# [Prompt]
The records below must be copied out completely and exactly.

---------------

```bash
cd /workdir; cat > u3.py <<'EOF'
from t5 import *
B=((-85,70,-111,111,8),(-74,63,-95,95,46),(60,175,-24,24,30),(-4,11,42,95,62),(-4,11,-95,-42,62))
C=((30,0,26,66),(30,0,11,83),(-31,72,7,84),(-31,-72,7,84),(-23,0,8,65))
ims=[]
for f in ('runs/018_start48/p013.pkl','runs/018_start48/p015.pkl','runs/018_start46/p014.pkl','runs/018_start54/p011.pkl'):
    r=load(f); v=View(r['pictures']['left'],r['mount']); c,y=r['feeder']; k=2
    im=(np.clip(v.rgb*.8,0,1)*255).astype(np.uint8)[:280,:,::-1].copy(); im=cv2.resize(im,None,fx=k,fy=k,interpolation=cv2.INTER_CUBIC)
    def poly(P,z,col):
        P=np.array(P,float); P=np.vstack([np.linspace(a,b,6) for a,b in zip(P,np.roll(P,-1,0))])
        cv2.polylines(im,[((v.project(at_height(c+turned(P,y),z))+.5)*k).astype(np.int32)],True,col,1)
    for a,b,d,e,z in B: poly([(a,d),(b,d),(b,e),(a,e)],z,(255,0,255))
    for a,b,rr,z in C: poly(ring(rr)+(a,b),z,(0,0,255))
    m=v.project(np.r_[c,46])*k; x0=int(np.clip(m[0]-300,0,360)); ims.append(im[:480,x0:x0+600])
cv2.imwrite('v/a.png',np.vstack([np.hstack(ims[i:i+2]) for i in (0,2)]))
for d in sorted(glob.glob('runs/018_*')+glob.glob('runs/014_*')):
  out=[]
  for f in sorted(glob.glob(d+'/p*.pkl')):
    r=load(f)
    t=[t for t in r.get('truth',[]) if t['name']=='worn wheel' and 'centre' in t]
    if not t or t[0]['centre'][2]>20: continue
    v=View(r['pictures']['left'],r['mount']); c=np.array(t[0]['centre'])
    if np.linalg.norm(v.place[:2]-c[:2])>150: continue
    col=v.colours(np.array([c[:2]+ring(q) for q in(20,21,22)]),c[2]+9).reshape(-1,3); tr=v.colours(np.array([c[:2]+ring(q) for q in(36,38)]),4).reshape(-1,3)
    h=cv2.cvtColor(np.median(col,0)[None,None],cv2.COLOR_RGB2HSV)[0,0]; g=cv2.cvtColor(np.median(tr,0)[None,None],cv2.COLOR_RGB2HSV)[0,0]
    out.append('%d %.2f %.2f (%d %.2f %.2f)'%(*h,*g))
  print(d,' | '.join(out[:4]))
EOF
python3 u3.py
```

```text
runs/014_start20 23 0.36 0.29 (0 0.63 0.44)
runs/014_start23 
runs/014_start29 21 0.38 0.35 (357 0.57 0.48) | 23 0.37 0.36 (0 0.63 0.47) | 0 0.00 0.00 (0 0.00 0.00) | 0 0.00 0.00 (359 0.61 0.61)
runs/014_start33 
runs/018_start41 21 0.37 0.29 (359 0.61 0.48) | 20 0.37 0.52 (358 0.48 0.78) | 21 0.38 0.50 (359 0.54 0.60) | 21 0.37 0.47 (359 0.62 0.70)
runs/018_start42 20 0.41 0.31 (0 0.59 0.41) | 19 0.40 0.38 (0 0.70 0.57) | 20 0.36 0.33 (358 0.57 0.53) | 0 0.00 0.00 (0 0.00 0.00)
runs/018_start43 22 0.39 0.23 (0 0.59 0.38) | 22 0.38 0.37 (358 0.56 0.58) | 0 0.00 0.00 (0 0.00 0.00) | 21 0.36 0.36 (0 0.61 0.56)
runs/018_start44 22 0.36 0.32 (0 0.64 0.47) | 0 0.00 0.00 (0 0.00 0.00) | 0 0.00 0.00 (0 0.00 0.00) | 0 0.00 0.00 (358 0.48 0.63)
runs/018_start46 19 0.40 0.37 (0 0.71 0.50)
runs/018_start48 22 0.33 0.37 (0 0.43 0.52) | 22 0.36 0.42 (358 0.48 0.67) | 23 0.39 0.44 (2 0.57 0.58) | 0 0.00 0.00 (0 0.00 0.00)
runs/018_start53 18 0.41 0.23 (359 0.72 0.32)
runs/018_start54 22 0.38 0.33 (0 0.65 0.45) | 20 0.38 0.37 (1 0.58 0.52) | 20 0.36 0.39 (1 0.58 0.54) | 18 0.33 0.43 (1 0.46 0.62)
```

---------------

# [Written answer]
```bash
cd /workdir; cat > u3.py <<'EOF'
from t5 import *
B=((-85,70,-111,111,8),(-74,63,-95,95,46),(60,175,-24,24,30),(-4,11,42,95,62),(-4,11,-95,-42,62))
C=((30,0,26,66),(30,0,11,83),(-31,72,7,84),(-31,-72,7,84),(-23,0,8,65))
ims=[]
for f in ('runs/018_start48/p013.pkl','runs/018_start48/p015.pkl','runs/018_start46/p014.pkl','runs/018_start54/p011.pkl'):
    r=load(f); v=View(r['pictures']['left'],r['mount']); c,y=r['feeder']; k=2
    im=(np.clip(v.rgb*.8,0,1)*255).astype(np.uint8)[:280,:,::-1].copy(); im=cv2.resize(im,None,fx=k,fy=k,interpolation=cv2.INTER_CUBIC)
    def poly(P,z,col):
        P=np.array(P,float); P=np.vstack([np.linspace(a,b,6) for a,b in zip(P,np.roll(P,-1,0))])
        cv2.polylines(im,[((v.project(at_height(c+turned(P,y),z))+.5)*k).astype(np.int32)],True,col,1)
    for a,b,d,e,z in B: poly([(a,d),(b,d),(b,e),(a,e)],z,(255,0,255))
    for a,b,rr,z in C: poly(ring(rr)+(a,b),z,(0,0,255))
    m=v.project(np.r_[c,46])*k; x0=int(np.clip(m[0]-300,0,360)); ims.append(im[:480,x0:x0+600])
cv2.imwrite('v/a.png',np.vstack([np.hstack(ims[i:i+2]) for i in (0,2)]))
for d in sorted(glob.glob('runs/018_*')+glob.glob('runs/014_*')):
  out=[]
  for f in sorted(glob.glob(d+'/p*.pkl')):
    r=load(f)
    t=[t for t in r.get('truth',[]) if t['name']=='worn wheel' and 'centre' in t]
    if not t or t[0]['centre'][2]>20: continue
    v=View(r['pictures']['left'],r['mount']); c=np.array(t[0]['centre'])
    if np.linalg.norm(v.place[:2]-c[:2])>150: continue
    col=v.colours(np.array([c[:2]+ring(q) for q in(20,21,22)]),c[2]+9).reshape(-1,3); tr=v.colours(np.array([c[:2]+ring(q) for q in(36,38)]),4).reshape(-1,3)
    h=cv2.cvtColor(np.median(col,0)[None,None],cv2.COLOR_RGB2HSV)[0,0]; g=cv2.cvtColor(np.median(tr,0)[None,None],cv2.COLOR_RGB2HSV)[0,0]
    out.append('%d %.2f %.2f (%d %.2f %.2f)'%(*h,*g))
  print(d,' | '.join(out[:4]))
EOF
python3 u3.py
```

```text
runs/014_start20 23 0.36 0.29 (0 0.63 0.44)
runs/014_start23 
runs/014_start29 21 0.38 0.35 (357 0.57 0.48) | 23 0.37 0.36 (0 0.63 0.47) | 0 0.00 0.00 (0 0.00 0.00) | 0 0.00 0.00 (359 0.61 0.61)
runs/014_start33 
runs/018_start41 21 0.37 0.29 (359 0.61 0.48) | 20 0.37 0.52 (358 0.48 0.78) | 21 0.38 0.50 (359 0.54 0.60) | 21 0.37 0.47 (359 0.62 0.70)
runs/018_start42 20 0.41 0.31 (0 0.59 0.41) | 19 0.40 0.38 (0 0.70 0.57) | 20 0.36 0.33 (358 0.57 0.53) | 0 0.00 0.00 (0 0.00 0.00)
runs/018_start43 22 0.39 0.23 (0 0.59 0.38) | 22 0.38 0.37 (358 0.56 0.58) | 0 0.00 0.00 (0 0.00 0.00) | 21 0.36 0.36 (0 0.61 0.56)
runs/018_start44 22 0.36 0.32 (0 0.64 0.47) | 0 0.00 0.00 (0 0.00 0.00) | 0 0.00 0.00 (0 0.00 0.00) | 0 0.00 0.00 (358 0.48 0.63)
runs/018_start46 19 0.40 0.37 (0 0.71 0.50)
runs/018_start48 22 0.33 0.37 (0 0.43 0.52) | 22 0.36 0.42 (358 0.48 0.67) | 23 0.39 0.44 (2 0.57 0.58) | 0 0.00 0.00 (0 0.00 0.00)
runs/018_start53 18 0.41 0.23 (359 0.72 0.32)
runs/018_start54 22 0.38 0.33 (0 0.65 0.45) | 20 0.38 0.37 (1 0.58 0.52) | 20 0.36 0.39 (1 0.58 0.54) | 18 0.33 0.43 (1 0.46 0.62)
```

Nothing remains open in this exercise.